On Tue, Feb 17, 2009 at 02:23:49AM -0800, Mike Perry wrote:

Good proposal.

 [...]
> While it is not realistic to expect to catch extremely targeted or
> completely passive malicious adversaries, the goal is to prevent
> malicious adversaries from deploying dragnet attacks against large
> segments of the Tor userbase.

Another goal is to discourage in would-be attackers the idea that
it's totally safe to 

> Scanning methodology:
> 
> The first scans to be implemented are HTTP, HTML, Javascript, and
> SSL scans.
> 
> The HTTP scan scrapes Google for common filetype urls such as exe, msi,
> doc, dmg, etc. It then fetches these urls through Non-Tor and Tor, and
> compares the SHA1 hases of the resulting content. 
                      ^^hashes
> The SSL scan downloads certificates for all IPs a domain will locally
> resolve to and compares these certificates to those seen over Tor. The
> scanner notes if a domain had rotated certificates locally in the
> results for each scan.
> 
> The HTML scan checks HTML, Javascript, and plugin content for
> modifications.
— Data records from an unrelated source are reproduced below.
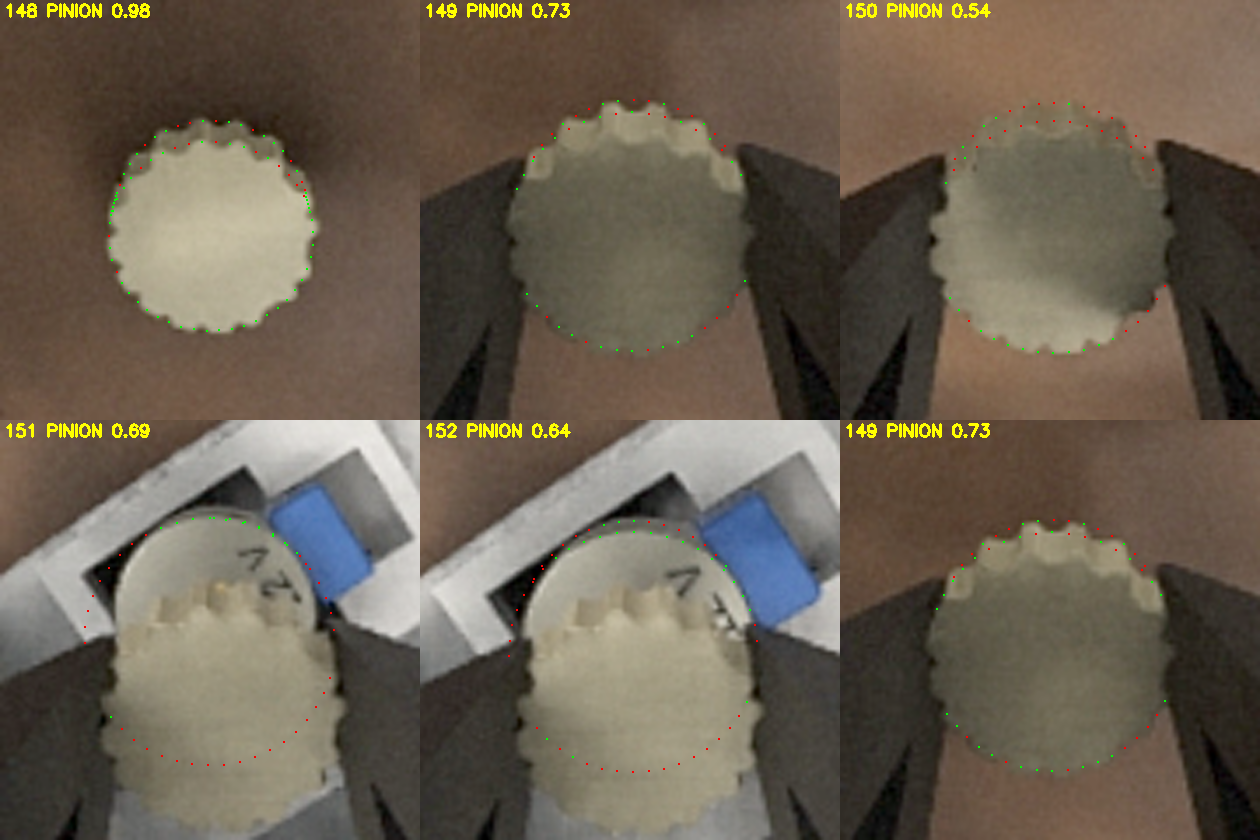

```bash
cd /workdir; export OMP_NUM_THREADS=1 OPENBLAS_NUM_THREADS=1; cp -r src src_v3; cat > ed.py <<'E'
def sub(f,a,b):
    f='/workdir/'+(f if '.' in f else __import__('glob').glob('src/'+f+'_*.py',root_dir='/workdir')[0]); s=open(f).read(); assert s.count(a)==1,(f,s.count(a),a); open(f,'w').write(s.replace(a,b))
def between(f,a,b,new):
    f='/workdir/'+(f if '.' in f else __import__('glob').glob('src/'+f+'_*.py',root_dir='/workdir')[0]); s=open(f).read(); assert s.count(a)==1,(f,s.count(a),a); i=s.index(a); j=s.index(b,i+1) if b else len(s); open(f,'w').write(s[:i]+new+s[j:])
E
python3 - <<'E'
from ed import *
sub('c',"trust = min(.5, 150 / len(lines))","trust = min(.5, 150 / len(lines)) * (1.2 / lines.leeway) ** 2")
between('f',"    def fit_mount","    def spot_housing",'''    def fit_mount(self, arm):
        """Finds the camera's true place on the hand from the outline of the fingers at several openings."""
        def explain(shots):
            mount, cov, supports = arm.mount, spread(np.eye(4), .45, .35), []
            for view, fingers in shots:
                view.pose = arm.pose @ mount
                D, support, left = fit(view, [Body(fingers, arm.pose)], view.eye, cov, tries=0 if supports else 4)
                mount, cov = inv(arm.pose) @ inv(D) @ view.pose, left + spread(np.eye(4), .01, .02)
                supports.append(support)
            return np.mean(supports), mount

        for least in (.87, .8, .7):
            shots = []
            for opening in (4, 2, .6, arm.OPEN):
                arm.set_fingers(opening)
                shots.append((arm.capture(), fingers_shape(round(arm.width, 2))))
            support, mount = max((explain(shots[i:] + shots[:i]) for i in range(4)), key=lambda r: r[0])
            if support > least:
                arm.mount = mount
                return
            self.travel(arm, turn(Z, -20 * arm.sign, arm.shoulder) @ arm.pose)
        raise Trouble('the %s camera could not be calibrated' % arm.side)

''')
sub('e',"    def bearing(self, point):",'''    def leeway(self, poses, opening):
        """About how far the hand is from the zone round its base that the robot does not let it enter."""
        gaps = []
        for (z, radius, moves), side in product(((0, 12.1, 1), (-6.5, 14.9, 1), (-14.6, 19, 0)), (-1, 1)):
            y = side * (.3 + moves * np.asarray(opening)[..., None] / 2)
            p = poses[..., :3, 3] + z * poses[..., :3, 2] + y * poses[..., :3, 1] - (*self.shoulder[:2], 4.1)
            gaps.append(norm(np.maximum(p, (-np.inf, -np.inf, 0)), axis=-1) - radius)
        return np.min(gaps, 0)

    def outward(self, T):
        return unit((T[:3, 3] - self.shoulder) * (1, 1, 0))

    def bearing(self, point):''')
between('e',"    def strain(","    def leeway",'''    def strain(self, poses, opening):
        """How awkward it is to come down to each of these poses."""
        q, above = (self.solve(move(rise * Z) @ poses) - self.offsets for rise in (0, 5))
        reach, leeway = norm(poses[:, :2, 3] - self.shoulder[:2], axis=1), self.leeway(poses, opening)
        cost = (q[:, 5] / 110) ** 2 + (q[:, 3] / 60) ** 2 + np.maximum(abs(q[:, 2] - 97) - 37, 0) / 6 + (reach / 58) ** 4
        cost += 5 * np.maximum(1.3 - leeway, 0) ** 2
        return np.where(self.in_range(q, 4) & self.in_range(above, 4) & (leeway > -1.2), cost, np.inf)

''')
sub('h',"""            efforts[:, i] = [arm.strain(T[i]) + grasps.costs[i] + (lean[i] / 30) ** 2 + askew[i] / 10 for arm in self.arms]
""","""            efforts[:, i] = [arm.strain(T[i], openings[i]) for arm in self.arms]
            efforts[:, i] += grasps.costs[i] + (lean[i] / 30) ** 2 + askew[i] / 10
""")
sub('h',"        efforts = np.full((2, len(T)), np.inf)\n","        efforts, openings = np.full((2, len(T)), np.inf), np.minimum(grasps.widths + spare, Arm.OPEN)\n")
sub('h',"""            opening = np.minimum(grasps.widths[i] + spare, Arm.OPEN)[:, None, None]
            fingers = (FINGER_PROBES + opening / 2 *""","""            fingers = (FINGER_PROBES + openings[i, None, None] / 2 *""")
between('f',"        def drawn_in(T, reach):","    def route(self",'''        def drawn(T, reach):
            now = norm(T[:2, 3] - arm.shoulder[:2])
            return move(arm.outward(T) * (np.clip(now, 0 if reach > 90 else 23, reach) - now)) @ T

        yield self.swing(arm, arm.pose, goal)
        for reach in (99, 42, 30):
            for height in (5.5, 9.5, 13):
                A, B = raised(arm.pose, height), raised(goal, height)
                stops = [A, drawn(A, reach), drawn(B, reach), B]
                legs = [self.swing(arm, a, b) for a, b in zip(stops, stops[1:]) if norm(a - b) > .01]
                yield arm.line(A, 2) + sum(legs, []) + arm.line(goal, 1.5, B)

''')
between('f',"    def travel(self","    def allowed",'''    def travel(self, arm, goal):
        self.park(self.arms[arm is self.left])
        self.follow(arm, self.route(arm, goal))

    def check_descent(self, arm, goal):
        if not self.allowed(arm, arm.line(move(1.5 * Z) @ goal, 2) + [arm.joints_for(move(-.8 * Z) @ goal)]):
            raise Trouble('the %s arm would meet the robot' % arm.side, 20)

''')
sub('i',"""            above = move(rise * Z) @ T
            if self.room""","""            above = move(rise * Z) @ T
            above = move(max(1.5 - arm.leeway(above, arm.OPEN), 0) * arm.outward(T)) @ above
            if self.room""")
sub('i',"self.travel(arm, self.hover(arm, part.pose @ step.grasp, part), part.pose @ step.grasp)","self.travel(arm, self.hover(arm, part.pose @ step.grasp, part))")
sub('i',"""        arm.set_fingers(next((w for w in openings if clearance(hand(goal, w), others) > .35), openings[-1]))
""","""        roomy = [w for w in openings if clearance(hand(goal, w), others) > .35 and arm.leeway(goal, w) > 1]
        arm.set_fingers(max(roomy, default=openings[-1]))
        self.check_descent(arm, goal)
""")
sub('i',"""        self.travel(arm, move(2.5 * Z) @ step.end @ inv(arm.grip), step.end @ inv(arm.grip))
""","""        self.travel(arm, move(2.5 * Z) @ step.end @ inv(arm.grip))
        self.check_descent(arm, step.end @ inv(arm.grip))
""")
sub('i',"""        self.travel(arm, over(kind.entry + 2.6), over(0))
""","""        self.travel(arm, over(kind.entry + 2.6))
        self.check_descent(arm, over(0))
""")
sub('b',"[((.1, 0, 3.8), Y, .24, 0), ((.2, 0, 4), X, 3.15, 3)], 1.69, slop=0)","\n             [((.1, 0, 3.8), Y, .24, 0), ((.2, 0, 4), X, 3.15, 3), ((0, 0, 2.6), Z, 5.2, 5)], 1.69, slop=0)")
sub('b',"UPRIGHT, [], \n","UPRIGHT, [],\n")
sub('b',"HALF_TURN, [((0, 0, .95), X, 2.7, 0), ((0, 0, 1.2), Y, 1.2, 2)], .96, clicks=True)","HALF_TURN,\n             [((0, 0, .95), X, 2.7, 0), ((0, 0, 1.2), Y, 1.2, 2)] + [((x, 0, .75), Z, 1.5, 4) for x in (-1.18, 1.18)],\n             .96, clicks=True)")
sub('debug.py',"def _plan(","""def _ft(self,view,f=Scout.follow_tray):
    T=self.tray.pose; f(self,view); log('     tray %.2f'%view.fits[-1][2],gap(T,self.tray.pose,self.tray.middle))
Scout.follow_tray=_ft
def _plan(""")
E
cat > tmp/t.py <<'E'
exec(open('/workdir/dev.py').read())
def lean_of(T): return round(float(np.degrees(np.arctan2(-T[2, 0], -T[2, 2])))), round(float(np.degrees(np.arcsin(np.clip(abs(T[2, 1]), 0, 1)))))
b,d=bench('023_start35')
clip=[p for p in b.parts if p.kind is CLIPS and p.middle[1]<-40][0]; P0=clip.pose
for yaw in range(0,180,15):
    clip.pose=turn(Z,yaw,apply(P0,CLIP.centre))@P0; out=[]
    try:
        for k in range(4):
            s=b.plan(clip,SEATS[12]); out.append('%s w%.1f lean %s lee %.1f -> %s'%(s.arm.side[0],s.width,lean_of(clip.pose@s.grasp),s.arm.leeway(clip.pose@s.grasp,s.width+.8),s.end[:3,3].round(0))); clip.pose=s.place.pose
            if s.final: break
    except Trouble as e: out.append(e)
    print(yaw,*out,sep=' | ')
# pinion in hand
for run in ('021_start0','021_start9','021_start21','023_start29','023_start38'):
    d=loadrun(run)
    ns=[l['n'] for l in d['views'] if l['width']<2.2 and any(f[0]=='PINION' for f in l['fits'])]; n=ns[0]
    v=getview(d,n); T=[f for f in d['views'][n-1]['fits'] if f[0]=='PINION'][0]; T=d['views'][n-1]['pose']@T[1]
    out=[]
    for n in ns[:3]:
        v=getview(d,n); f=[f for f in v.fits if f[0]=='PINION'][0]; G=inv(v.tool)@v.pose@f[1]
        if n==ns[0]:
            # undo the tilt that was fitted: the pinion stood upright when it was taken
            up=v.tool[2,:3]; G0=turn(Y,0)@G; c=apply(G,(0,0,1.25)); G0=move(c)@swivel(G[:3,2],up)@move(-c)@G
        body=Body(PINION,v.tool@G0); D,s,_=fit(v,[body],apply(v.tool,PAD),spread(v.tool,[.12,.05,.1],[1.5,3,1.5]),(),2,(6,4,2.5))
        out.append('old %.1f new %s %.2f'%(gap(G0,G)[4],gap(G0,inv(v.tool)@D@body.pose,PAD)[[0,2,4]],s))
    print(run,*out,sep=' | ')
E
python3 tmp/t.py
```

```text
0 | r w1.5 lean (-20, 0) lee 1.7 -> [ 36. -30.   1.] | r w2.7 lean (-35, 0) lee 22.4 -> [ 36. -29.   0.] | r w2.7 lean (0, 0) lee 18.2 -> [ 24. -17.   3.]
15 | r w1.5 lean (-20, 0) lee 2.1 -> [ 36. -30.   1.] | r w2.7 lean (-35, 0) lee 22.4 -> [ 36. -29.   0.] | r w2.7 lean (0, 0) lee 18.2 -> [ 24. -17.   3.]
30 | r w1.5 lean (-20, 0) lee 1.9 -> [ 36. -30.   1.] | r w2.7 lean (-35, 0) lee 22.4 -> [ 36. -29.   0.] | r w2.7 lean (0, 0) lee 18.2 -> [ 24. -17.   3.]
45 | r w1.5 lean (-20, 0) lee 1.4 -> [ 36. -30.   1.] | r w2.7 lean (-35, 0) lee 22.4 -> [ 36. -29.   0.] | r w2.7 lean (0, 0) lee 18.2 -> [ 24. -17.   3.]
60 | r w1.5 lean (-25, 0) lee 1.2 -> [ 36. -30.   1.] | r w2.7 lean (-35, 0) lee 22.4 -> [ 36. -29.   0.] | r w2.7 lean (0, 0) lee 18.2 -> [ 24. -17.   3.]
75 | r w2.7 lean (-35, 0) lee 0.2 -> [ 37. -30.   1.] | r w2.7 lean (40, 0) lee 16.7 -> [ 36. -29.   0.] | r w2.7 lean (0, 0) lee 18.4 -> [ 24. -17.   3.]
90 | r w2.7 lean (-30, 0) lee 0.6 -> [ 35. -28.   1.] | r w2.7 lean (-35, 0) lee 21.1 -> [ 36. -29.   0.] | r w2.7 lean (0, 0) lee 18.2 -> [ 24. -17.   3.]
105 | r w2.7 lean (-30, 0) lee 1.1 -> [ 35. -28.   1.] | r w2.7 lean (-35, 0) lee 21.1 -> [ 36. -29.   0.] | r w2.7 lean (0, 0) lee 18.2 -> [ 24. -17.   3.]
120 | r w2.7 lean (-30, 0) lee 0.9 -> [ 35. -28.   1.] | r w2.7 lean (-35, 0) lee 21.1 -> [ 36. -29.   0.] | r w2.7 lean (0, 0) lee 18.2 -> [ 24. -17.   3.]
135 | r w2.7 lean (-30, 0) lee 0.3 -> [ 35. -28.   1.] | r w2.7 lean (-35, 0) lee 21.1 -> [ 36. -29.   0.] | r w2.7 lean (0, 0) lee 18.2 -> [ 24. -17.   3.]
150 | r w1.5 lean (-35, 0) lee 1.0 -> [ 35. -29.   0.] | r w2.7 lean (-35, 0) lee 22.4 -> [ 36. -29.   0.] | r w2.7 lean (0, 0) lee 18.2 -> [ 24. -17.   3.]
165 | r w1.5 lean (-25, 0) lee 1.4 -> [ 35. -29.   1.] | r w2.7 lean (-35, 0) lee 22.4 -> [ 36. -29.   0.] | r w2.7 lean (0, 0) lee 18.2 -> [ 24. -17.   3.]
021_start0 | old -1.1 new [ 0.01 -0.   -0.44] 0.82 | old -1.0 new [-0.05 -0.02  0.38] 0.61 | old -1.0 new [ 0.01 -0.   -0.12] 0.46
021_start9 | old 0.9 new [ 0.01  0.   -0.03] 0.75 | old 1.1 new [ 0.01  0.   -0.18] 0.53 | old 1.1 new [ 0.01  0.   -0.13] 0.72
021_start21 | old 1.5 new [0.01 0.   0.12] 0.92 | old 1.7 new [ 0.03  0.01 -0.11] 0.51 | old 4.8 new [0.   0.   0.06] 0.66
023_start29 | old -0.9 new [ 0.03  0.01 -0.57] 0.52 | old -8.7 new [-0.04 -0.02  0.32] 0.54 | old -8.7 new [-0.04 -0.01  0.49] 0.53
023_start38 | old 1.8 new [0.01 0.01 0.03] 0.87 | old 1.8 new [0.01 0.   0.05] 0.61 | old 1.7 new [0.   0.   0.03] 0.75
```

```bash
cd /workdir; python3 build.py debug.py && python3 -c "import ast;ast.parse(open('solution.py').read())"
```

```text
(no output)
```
Because of the dynamic nature of most of the web, the
> scanner has a number of mechanisms built in to filter out false
> positives that are used when a change is noticed between Tor and
> Non-Tor. 

As an eventual feature, for the above tests, it probably makes sense
to be able to imitate a few different popular browsers as the scanner
does its checks.  If an adversary can recognize the scanner, it can
MITM everything _but_ the scanner.

 [...] 
> 3. Automatic BadExit Marking:
> 
>   In the final stage, the scanner will begin marking exits depending
>   on the failure severity level in one of three different ways: by
>   node idhex, by node IP, or by node IP mask. A potential fourth, less
>   severe category of results may still be delivered via email only for
>   review.
>  
>   BadExit markings will be delivered in batches upon completion
>   of whole-network scans, so that the final false positive
>   filter has an opportunity to filter out URLs that exhibit
>   dynamic content beyond what we can filter.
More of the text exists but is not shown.